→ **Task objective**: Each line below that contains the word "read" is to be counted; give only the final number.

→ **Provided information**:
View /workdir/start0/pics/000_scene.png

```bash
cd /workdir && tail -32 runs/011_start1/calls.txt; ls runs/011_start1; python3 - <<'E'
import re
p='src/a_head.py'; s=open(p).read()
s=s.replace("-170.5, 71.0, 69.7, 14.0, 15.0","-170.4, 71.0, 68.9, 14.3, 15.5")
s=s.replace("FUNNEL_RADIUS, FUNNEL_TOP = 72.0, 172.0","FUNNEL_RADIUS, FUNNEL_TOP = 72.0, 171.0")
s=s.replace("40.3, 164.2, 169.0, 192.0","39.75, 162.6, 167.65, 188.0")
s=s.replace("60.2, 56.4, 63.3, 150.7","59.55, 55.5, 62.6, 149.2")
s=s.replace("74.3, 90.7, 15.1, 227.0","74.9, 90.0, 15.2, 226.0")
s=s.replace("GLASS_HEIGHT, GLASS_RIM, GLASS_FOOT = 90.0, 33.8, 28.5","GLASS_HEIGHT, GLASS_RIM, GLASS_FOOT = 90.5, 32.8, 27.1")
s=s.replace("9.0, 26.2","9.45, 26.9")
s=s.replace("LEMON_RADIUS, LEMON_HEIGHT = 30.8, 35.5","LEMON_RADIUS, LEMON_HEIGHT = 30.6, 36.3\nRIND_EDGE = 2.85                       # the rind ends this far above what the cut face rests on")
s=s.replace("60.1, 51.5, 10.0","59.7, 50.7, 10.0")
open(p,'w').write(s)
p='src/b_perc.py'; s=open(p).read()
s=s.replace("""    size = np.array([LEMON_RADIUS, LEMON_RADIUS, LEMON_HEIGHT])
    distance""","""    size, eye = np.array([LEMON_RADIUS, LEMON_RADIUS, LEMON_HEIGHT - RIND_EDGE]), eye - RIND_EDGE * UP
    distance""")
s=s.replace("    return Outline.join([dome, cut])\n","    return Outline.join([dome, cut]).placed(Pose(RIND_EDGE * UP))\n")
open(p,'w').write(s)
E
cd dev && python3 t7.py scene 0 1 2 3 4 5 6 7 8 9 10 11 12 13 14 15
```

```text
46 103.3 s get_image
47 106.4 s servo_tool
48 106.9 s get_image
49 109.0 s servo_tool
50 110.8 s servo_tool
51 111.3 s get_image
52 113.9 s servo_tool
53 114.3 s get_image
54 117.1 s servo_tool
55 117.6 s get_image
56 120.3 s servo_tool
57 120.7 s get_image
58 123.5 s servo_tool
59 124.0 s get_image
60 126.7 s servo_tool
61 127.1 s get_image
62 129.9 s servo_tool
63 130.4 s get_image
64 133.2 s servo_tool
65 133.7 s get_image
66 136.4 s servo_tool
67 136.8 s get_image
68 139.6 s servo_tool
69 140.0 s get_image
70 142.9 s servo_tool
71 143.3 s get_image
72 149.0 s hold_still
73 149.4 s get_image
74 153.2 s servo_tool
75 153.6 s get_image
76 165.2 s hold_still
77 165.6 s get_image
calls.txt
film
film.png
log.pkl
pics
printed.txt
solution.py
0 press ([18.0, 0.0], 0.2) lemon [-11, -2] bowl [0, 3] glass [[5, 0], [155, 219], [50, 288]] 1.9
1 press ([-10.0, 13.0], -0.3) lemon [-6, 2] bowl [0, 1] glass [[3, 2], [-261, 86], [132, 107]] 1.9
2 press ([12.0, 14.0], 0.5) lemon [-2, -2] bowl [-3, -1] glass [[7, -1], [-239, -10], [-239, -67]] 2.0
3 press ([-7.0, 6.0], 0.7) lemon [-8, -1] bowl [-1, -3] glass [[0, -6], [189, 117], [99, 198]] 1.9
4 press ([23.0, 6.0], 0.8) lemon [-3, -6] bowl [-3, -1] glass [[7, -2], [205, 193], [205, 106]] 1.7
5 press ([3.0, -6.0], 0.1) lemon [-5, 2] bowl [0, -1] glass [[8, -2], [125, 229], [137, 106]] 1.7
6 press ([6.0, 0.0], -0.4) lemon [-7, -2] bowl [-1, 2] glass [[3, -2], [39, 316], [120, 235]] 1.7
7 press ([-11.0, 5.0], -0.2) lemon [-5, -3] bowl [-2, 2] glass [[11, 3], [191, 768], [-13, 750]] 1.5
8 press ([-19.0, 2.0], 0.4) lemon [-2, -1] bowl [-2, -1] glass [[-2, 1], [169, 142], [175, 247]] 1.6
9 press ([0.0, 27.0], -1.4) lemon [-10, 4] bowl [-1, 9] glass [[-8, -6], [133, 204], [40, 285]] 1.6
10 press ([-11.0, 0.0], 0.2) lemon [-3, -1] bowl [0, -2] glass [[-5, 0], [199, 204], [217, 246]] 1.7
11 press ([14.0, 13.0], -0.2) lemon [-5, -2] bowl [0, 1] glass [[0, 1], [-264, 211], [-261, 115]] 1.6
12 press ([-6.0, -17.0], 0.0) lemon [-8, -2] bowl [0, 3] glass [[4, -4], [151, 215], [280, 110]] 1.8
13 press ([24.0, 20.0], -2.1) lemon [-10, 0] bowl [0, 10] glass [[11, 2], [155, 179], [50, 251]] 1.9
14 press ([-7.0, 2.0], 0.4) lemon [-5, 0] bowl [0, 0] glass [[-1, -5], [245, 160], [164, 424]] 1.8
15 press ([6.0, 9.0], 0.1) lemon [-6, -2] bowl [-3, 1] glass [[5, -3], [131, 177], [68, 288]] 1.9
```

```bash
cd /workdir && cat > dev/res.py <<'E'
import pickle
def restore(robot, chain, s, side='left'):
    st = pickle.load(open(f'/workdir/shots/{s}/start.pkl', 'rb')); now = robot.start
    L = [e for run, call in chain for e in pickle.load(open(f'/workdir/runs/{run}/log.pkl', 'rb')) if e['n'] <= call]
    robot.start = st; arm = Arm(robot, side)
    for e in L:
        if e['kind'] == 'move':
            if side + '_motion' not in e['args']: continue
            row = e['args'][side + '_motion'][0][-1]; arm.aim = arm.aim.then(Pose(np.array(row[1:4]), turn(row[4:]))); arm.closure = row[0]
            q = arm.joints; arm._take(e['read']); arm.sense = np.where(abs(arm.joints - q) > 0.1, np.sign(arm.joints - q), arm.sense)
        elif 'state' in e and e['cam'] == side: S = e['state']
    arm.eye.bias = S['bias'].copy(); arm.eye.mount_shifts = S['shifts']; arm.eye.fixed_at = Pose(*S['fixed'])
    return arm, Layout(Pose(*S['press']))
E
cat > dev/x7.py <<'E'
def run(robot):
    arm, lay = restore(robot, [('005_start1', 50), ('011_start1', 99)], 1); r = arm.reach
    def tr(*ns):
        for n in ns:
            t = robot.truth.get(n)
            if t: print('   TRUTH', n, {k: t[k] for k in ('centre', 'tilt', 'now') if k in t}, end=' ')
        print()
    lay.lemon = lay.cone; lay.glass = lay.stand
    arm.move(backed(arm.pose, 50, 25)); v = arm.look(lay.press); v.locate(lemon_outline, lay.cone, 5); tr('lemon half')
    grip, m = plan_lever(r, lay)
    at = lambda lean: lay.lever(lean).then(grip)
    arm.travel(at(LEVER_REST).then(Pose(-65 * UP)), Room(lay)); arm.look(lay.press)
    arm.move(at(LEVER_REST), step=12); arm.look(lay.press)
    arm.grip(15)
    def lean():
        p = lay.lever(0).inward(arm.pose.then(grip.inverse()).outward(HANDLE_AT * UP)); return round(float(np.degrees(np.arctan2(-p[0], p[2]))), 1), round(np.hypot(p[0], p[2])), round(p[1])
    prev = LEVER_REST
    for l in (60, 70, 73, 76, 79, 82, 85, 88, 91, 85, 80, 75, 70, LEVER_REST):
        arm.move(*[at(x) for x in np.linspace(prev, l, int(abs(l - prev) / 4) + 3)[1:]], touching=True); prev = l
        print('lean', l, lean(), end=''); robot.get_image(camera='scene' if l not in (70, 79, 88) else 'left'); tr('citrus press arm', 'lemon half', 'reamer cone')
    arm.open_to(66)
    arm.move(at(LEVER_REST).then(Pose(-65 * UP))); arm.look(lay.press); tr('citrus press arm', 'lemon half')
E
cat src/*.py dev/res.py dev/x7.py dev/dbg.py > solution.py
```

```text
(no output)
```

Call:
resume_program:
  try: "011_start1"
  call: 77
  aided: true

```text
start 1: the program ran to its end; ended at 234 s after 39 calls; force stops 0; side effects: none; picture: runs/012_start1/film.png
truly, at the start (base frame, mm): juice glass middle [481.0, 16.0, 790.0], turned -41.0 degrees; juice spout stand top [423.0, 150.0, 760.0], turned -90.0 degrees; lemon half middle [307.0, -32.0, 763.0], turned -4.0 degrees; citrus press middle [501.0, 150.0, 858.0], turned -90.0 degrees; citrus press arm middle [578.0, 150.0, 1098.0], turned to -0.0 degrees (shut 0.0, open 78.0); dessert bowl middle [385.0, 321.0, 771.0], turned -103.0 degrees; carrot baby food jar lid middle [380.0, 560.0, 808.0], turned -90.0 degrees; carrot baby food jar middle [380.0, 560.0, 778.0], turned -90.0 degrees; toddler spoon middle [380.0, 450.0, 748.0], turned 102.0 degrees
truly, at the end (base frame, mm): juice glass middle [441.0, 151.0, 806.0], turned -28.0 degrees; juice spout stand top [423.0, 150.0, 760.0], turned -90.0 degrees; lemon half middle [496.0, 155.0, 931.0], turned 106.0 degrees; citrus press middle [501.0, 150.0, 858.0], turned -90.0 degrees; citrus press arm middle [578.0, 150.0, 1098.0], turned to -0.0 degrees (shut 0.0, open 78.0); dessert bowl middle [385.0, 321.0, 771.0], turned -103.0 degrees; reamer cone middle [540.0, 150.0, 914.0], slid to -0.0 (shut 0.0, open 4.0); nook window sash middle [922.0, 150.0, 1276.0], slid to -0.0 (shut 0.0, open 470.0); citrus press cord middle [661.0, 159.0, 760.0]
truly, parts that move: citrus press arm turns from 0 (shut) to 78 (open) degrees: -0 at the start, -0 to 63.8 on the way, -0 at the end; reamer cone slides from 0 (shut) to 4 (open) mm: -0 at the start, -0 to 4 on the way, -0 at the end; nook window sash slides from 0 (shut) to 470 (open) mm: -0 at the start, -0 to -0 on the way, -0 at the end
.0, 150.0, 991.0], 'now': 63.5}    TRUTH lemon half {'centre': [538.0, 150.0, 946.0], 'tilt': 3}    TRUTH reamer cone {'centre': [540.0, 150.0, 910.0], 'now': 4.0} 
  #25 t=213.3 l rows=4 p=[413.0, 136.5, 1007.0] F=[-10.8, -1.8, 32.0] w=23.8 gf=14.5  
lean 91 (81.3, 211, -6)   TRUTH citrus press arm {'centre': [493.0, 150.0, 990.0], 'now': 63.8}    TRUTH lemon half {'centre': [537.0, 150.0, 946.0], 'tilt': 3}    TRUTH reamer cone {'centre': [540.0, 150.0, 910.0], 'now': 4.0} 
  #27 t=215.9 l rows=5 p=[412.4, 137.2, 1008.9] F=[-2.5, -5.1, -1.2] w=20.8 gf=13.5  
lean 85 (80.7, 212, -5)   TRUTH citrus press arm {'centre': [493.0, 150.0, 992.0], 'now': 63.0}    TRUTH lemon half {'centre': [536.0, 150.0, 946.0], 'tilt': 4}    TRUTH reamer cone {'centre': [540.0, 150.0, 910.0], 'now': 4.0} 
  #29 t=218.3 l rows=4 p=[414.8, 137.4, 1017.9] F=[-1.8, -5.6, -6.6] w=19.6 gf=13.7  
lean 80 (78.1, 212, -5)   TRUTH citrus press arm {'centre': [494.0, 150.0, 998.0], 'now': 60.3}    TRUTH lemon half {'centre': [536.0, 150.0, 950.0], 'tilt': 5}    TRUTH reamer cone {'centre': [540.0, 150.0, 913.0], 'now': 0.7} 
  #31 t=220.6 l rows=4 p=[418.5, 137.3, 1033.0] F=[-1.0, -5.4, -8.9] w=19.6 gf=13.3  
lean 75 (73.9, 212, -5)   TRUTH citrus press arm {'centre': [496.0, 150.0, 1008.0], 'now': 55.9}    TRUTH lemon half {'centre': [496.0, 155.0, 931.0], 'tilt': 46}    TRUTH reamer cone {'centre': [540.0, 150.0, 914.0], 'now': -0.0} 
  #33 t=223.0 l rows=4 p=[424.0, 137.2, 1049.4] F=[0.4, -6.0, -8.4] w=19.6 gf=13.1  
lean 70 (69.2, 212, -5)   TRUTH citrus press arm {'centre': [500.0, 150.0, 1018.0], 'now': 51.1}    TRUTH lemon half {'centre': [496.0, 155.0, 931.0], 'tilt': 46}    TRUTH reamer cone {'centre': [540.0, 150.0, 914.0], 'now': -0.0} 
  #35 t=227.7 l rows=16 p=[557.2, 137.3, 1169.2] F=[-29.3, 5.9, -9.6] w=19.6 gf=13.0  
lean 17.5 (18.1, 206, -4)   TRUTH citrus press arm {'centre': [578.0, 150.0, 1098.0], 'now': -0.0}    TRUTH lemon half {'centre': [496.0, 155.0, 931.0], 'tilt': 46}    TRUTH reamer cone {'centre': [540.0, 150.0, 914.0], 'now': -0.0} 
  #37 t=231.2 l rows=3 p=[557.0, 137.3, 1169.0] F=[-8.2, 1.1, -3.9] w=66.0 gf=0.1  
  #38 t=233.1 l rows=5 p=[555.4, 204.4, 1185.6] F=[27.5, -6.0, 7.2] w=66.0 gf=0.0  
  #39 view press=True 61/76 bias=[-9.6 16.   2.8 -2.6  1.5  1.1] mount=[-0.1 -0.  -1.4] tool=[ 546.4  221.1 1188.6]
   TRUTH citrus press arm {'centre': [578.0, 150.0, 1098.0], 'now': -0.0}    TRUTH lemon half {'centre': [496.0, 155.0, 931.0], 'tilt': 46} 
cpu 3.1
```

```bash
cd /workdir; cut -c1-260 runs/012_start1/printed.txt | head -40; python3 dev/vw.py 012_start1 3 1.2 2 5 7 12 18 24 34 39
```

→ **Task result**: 3